FCF per share divides total FCF by shares outstanding. It improves comparability across companies of different sizes and helps reveal whether cash generation is keeping pace with dilution. FCF yield divides FCF by market capitalization. A higher positive yield indicates more current free cash flow relative to the equity value, while a negative yield reflects negative FCF. Yield alone is not a valuation conclusion because growth, cyclicality, leverage, accounting policy, and required reinvestment also matter. For broader background, see Investopedia’s explanations of free cash flow and cash flow from operating activities.

FCF margin and CapEx intensity

FCF margin divides FCF by revenue and shows how much free cash flow remains from each dollar of sales. A rising margin can reflect better operating conversion, lower working-capital needs, reduced CapEx, or a combination of these drivers. CapEx intensity divides capital expenditures by operating cash flow. When operating cash flow is positive, the ratio shows how much of that cash is absorbed by long-lived investment. Ratios can become unstable when denominators are close to zero, so the calculator leaves them unavailable rather than displaying misleading infinite values.

What do the chart and sensitivity table show?

The cash flow bridge uses signed bars: operating cash flow is the inflow, capital expenditures are displayed as an outflow, and FCF is the net result. All labels, legend values, and the accessible data table use the same calculated model. The CapEx sensitivity table holds operating cash flow, revenue, shares, and valuation inputs constant while applying several CapEx multipliers. It illustrates mechanical sensitivity, not a business forecast.

Reducing CapEx usually raises near-term FCF, but underinvestment can weaken future capacity, product quality, growth, or maintenance reliability.
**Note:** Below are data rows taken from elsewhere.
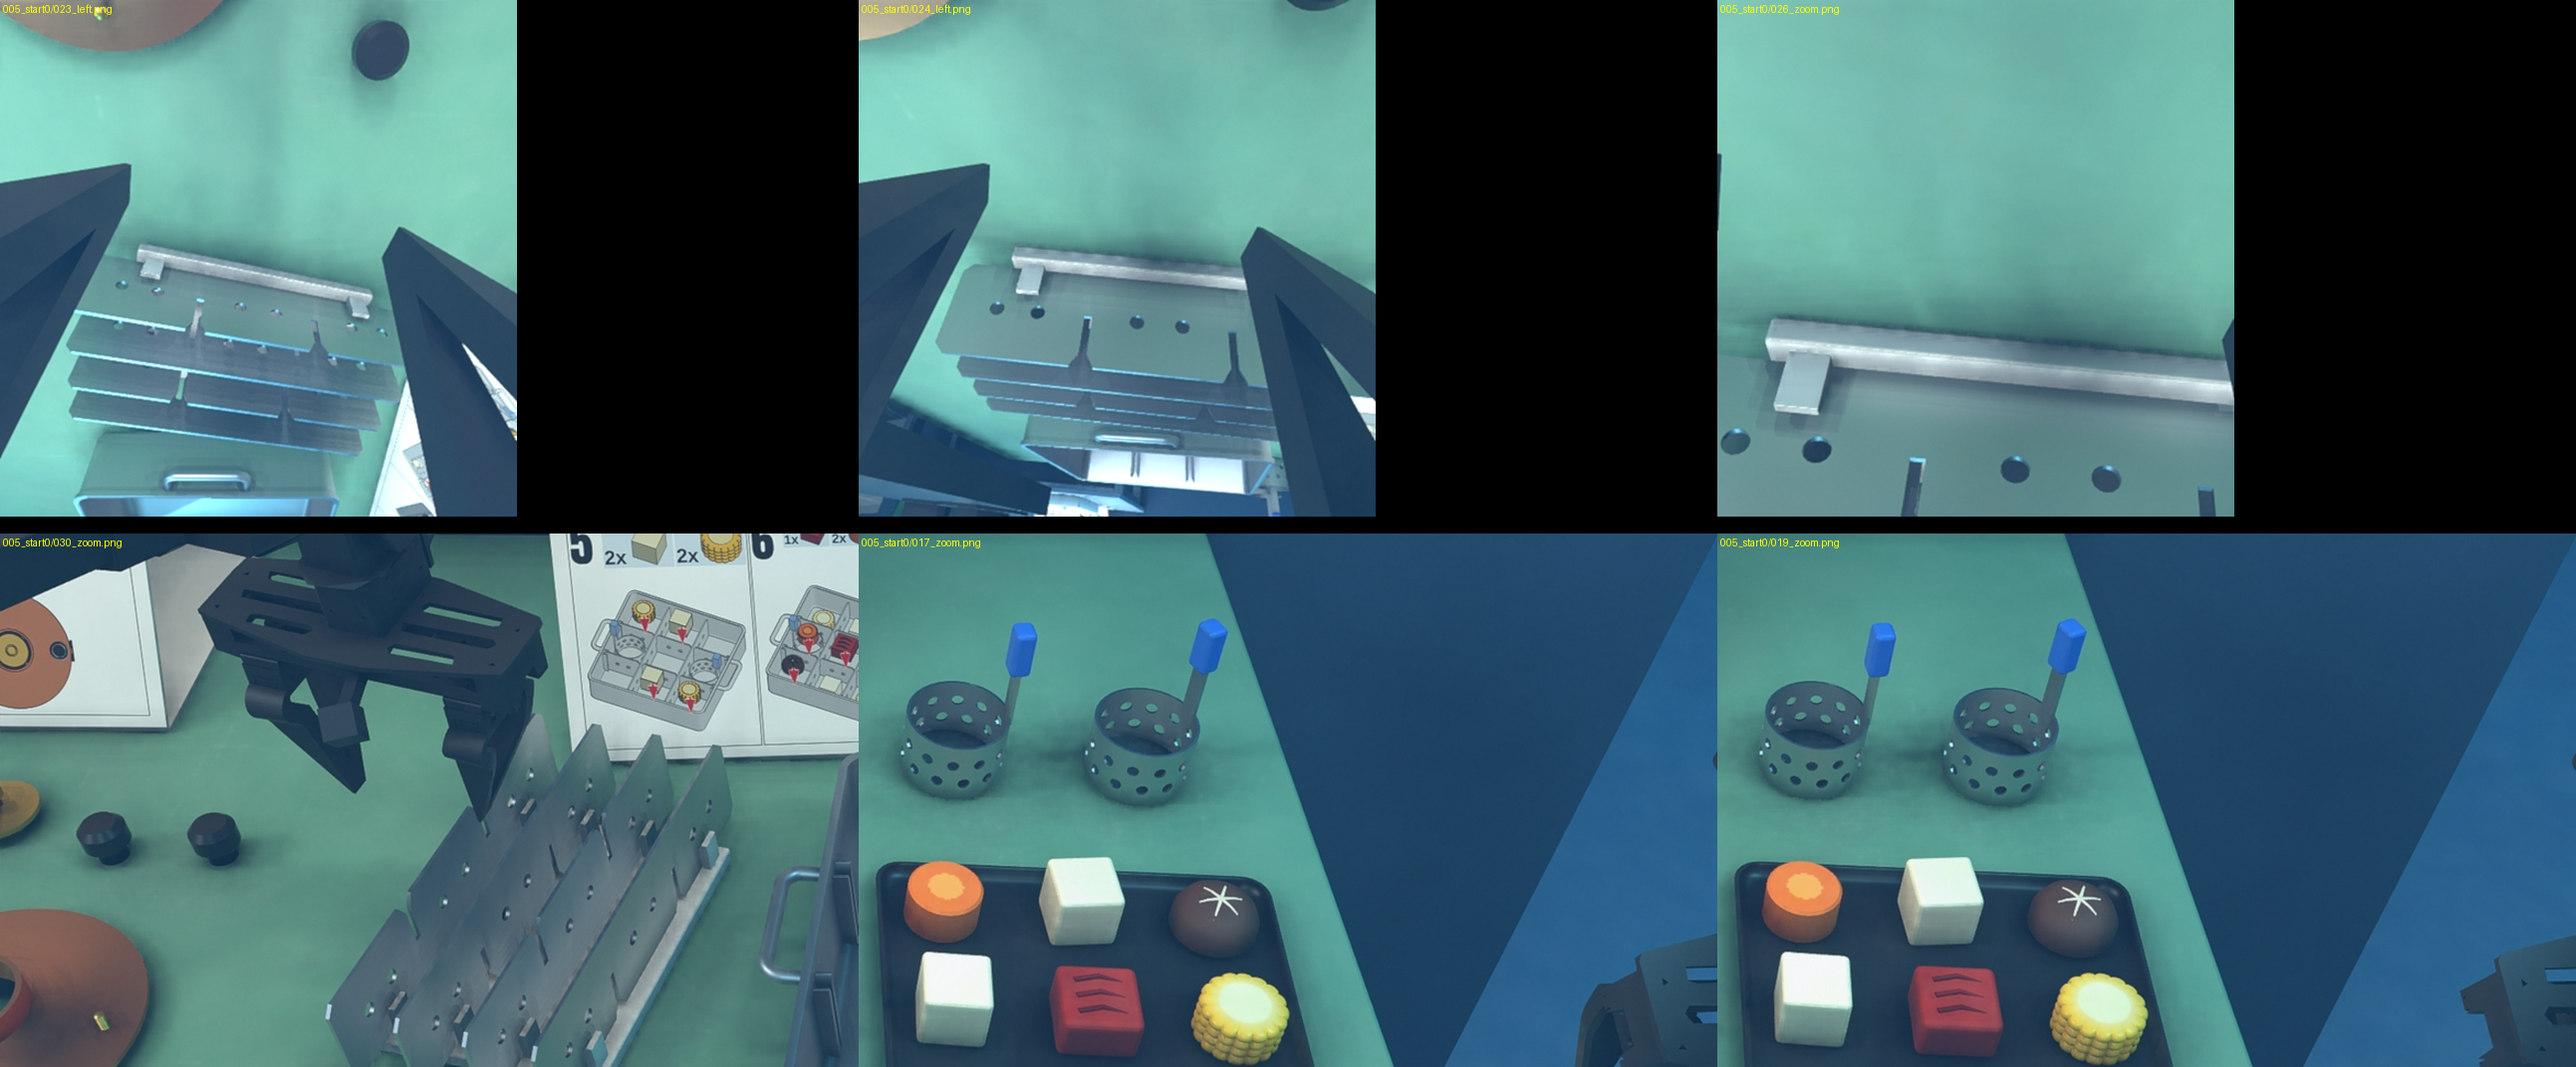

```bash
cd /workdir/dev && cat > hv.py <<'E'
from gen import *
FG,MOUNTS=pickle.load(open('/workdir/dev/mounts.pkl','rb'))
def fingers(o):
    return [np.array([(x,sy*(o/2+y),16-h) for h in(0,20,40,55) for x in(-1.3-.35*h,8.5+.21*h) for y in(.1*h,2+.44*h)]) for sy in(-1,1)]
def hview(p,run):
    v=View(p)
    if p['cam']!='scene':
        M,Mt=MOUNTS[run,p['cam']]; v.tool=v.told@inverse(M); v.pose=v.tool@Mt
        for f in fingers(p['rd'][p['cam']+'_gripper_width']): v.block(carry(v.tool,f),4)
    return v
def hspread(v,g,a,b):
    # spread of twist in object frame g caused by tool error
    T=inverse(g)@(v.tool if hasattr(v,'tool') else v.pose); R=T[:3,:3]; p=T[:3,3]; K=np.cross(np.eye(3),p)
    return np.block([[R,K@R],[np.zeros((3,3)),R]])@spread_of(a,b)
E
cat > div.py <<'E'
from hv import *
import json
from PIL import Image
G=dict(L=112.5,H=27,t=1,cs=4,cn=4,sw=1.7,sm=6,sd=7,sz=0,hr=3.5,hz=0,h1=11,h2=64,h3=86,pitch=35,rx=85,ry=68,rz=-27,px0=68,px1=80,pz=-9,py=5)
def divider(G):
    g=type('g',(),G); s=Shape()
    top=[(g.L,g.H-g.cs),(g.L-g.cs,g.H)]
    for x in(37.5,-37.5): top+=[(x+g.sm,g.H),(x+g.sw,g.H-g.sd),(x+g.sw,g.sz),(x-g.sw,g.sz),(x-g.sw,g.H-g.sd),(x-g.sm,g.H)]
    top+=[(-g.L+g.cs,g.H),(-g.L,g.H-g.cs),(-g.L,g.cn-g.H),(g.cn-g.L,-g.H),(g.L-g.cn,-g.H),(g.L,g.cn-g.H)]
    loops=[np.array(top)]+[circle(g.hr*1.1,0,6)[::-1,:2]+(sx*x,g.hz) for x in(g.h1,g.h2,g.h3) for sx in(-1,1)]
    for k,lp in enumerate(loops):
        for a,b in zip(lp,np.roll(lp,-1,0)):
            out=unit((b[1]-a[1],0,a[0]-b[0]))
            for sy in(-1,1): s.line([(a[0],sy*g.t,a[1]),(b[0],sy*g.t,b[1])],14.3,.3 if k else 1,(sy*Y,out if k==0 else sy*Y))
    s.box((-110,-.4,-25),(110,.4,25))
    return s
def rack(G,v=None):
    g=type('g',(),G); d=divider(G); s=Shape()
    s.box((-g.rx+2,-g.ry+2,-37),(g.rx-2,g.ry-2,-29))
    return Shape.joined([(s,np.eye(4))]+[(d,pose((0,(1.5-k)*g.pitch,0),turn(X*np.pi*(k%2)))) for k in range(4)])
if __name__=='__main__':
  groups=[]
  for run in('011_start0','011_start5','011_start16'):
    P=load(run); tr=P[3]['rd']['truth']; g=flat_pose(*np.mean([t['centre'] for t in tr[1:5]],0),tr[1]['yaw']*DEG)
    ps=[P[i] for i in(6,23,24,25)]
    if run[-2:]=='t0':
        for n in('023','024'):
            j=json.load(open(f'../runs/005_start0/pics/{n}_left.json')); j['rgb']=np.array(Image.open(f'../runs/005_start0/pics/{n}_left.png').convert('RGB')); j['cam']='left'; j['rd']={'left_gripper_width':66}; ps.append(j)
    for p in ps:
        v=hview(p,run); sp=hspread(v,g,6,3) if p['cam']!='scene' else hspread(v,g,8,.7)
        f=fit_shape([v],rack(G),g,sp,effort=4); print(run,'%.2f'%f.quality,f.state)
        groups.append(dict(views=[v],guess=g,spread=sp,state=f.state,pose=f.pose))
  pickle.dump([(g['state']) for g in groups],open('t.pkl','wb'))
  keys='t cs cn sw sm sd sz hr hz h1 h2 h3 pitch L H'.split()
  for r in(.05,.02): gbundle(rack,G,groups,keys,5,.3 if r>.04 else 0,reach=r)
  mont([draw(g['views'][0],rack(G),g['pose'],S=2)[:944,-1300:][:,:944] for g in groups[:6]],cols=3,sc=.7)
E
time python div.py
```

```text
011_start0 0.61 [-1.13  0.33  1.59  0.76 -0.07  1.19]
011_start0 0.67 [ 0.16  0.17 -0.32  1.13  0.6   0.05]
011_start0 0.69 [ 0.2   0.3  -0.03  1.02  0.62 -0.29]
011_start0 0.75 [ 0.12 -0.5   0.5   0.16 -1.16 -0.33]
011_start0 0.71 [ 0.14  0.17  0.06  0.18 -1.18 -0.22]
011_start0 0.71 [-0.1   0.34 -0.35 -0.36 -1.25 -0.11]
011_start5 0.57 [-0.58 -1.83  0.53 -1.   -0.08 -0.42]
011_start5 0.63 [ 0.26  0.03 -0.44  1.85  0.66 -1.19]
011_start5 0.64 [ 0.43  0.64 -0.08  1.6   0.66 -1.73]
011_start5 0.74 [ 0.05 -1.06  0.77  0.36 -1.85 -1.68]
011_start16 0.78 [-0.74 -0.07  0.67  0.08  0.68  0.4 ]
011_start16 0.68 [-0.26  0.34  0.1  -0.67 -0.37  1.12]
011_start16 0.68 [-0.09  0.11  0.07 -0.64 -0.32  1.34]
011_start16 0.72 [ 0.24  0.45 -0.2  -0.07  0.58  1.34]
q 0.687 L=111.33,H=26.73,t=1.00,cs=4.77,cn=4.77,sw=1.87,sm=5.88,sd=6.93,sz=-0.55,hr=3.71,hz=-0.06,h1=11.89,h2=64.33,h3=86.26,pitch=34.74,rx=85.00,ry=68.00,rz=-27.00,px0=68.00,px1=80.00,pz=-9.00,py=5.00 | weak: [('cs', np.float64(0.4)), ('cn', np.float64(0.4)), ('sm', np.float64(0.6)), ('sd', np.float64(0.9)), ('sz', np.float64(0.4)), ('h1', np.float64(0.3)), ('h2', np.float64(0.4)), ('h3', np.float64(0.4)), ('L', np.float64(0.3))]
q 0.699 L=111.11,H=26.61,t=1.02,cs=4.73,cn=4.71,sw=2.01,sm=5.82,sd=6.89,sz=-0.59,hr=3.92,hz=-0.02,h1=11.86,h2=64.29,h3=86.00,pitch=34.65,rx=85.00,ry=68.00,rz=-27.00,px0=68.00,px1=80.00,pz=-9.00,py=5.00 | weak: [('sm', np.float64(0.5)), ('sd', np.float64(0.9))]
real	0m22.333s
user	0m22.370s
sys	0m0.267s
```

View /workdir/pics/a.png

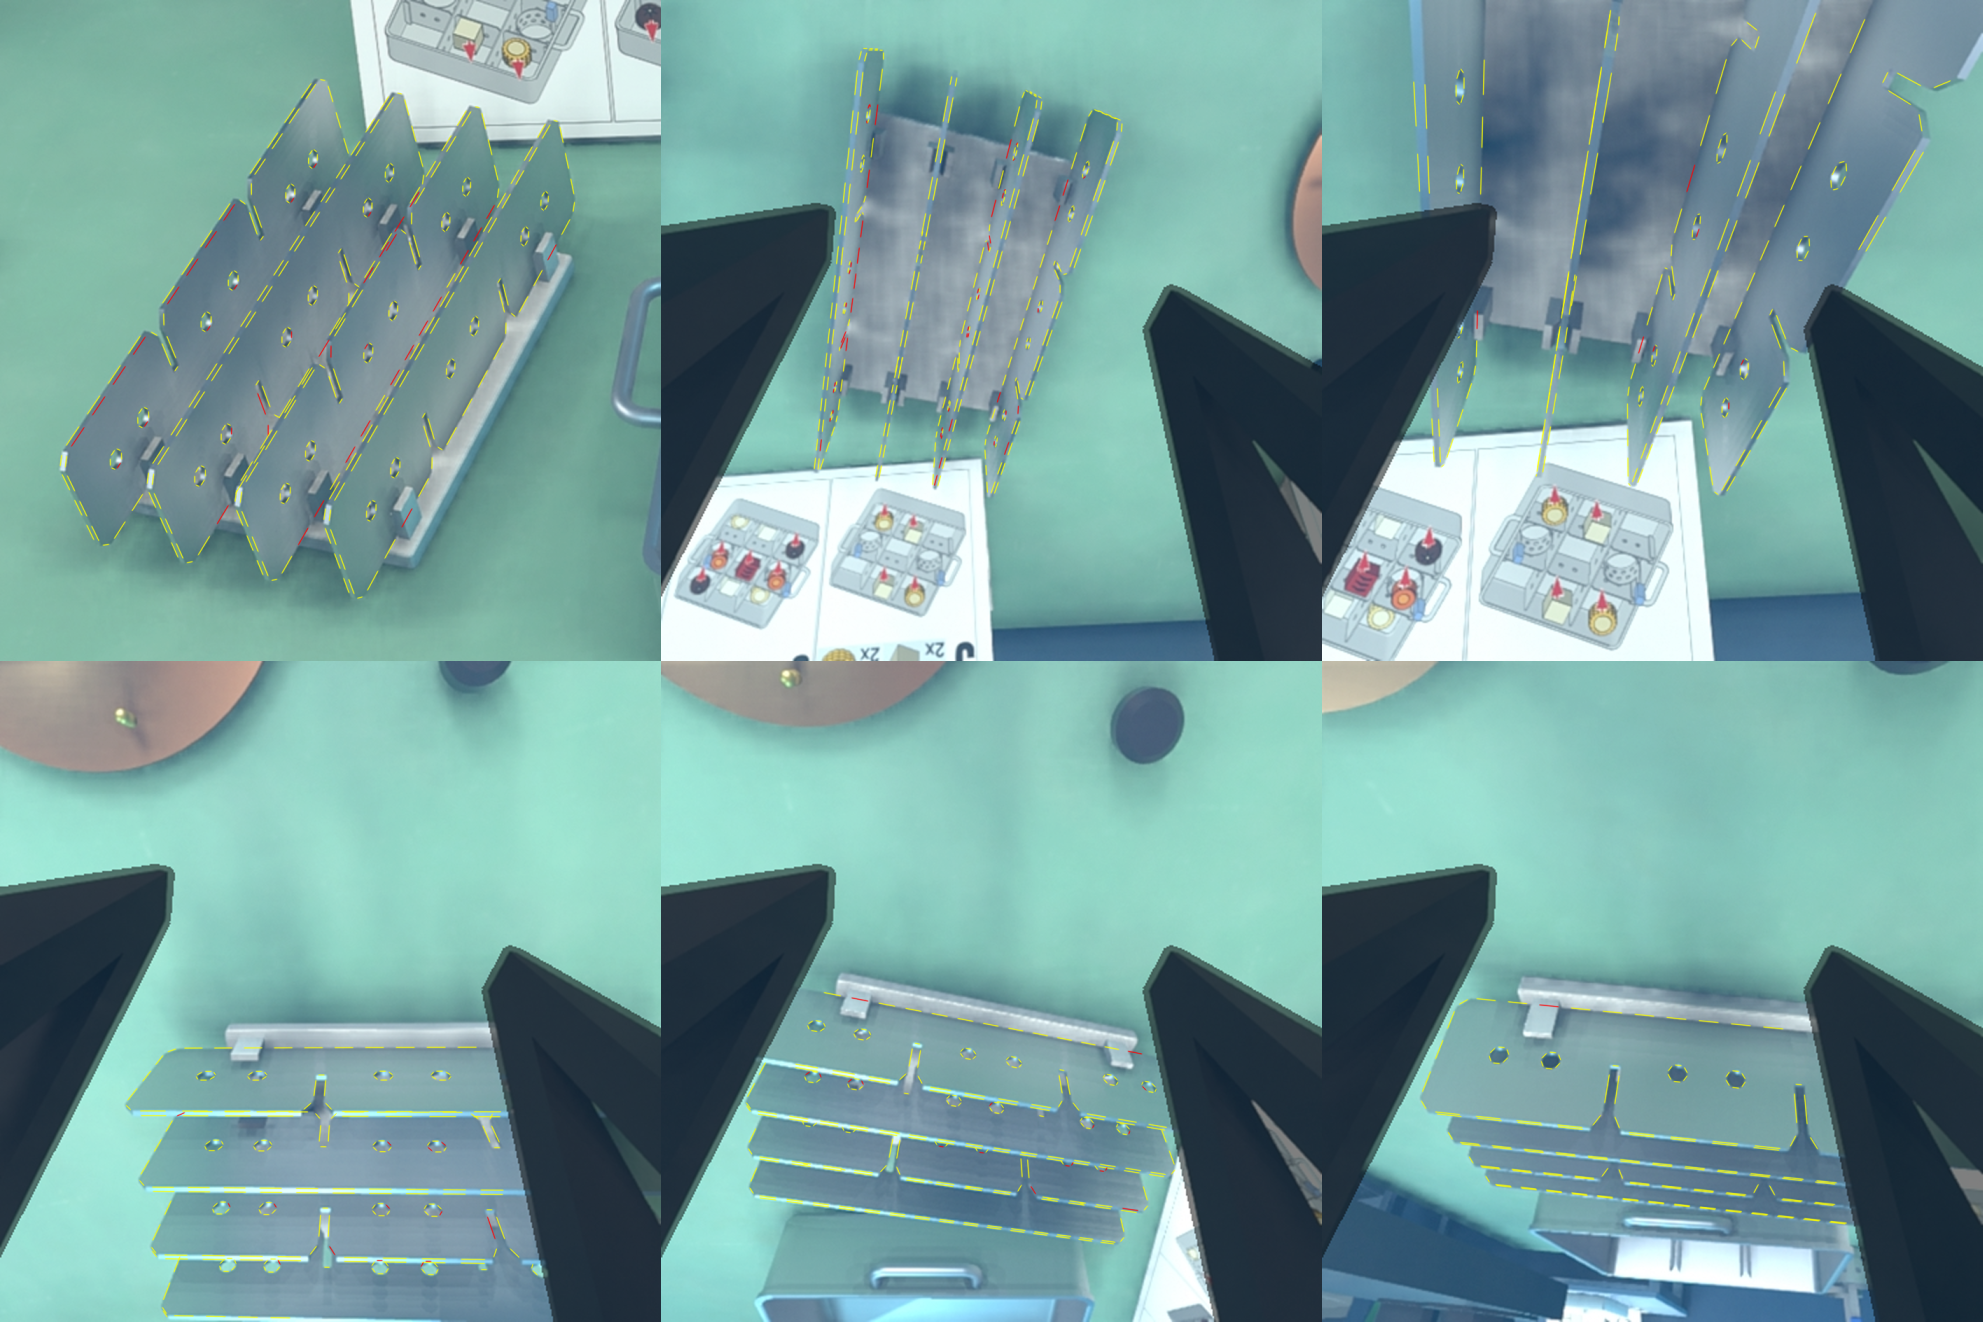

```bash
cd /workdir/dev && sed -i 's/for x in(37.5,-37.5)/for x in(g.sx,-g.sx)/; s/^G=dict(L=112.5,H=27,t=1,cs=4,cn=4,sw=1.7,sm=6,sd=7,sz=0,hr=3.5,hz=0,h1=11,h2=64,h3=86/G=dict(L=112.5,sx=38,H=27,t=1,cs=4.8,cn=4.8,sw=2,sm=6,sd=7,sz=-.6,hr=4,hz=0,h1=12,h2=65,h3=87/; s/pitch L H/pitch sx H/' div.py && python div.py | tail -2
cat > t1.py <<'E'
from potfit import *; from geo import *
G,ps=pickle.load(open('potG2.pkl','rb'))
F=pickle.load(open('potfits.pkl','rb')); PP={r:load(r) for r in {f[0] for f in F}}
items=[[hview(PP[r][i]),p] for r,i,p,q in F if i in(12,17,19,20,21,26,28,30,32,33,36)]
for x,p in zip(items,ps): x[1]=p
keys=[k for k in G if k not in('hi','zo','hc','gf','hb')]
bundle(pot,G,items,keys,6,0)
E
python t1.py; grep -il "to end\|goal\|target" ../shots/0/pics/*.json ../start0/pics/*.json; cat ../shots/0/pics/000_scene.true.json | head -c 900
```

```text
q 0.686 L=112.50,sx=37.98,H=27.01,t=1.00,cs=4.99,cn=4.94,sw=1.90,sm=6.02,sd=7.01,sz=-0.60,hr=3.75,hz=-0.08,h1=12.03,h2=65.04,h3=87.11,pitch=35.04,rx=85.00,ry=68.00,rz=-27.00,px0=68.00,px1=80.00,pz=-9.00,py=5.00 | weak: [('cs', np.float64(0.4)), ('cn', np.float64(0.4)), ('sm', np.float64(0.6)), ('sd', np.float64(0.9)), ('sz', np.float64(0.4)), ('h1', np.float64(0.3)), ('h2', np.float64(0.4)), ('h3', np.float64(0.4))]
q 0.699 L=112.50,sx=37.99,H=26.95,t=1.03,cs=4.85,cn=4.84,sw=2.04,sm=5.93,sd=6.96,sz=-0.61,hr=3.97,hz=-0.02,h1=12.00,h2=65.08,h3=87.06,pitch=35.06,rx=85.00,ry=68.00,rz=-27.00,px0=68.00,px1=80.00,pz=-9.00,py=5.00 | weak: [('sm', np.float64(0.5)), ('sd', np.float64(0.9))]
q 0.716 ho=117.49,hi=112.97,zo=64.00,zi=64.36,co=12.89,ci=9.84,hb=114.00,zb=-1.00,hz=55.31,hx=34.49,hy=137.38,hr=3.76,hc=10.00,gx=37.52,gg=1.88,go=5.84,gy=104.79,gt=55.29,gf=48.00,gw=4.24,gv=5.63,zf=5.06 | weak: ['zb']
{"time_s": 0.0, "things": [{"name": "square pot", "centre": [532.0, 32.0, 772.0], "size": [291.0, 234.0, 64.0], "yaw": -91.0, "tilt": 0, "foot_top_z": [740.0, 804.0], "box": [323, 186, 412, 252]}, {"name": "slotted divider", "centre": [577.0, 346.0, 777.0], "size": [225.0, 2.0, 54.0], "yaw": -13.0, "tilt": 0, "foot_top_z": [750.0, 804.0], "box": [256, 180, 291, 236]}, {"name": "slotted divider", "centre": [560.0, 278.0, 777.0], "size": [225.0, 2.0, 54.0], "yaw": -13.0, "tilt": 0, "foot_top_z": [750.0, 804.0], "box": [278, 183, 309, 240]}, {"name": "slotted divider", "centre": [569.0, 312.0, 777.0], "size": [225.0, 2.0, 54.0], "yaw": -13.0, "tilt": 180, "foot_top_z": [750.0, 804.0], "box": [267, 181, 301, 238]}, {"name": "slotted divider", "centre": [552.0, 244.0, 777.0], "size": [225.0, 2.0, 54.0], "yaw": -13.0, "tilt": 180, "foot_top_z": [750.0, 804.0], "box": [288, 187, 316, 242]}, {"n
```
Conversely, aggressive CapEx can depress current FCF while creating future value. The most useful analysis separates maintenance CapEx from growth CapEx when disclosures allow, compares multiple periods, and reconciles unusual acquisitions or asset sales.

Common mistakes and practical checks

  • Mixing annual, quarterly, and trailing-twelve-month figures in one calculation.
  • Entering CapEx as a negative number even though the calculator expects a positive outflow.
  • Using enterprise value instead of equity market capitalization for FCF yield.
  • Assuming a higher FCF is always better without checking whether essential investment was deferred.
  • Comparing companies with very different capital intensity, lease structures, or acquisition policies without adjustments.

Use several periods, read the cash flow statement notes, and compare FCF with operating trends, debt obligations, and reinvestment requirements. This calculator is an analytical aid and does not provide personalized investment, tax, legal, or accounting advice.